E ci è parso bello, come introduzione a questa sezione, riportare le parole di Jordi Mollà, attore e regista di origine spagnola ma di respiro internazionale, che ha avuto modo sia di recitare accanto a Franco su un set cinematografico, sia di dirigerlo come regista del film "No somos nadie".
“Dicono che un attore di cinema non abbia niente a che vedere con un attore di teatro. Può darsi.
Per me, un attore è un attore, e Franco era capace di essere un genio in entrambe le discipline, in teatro come in cinema. Come gli attori dei film di Ingmar Bergman, Franco era capace di trasformare il corpo, l'espressione, di tramutare l'urlo in una strana serenità che una cinepresa riprendeva in primo piano.

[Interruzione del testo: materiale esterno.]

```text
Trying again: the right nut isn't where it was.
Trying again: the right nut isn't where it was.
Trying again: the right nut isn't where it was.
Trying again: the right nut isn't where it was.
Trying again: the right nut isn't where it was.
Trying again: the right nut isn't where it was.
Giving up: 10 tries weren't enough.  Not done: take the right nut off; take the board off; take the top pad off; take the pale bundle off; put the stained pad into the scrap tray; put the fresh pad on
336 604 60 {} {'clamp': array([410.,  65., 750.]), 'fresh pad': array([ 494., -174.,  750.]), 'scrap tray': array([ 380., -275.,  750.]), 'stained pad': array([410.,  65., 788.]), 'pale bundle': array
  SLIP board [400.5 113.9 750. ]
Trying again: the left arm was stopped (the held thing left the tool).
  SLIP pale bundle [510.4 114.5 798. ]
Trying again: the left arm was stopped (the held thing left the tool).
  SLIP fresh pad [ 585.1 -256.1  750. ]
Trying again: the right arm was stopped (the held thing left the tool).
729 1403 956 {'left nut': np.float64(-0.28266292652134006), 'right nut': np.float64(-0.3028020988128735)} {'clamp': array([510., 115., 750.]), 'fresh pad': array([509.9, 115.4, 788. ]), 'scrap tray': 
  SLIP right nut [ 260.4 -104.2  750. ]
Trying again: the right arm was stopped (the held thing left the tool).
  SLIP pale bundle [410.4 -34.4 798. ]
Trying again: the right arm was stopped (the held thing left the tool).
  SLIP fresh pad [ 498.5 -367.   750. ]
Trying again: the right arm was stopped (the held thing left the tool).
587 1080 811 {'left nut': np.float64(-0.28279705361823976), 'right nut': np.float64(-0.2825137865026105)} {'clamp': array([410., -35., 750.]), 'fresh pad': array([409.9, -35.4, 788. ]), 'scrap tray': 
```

Tutti i ciak che Franco recitava erano sempre diversi, era difficile sceglierne uno poi nel montaggio perché, qualunque fosse la scelta, funzionava sempre. Franco sapeva creare emozione in teatro ma anche in cinema, anche se il cinema non lo ha scelto spesso, forse anche perché a Franco non piaceva essere guardato troppo da vicino. Almeno questo è quanto mi diceva.
La sua presenza era (e non lo dico con leggerezza), simile a quella di un Marlon Brando, respirava, era presente, non aveva fretta, non rifletteva troppo su quello che doveva dire, ma lo diceva come se fosse stata la prima volta, e non solo lo diceva, ma gli dava un senso, il suo senso, come sanno fare i grandi attori, i quali non solo dicono la battuta ma la creano, la elaborano, la fanno propria per poi darla allo spettatore.
Ho sempre pensato che un grande attore non possa che avere una immensa personalità, in qualsiasi direzione essa si dispieghi. Non penso, come tanti dicono, che un attore debba essere poco intelligente, penso semmai il contrario. Dovrà essere così intelligente da farti credere che tu sei stupido. Così raffinato da poter capire tanti aspetti dell'essere umano per poterli poi mostrare con eleganza, distacco, profondità, leggerezza, senso dell'humor, malinconia, forza, crudeltà.
È allora che un attore diventa un artista, padrone di ciò che si chiama: recitare.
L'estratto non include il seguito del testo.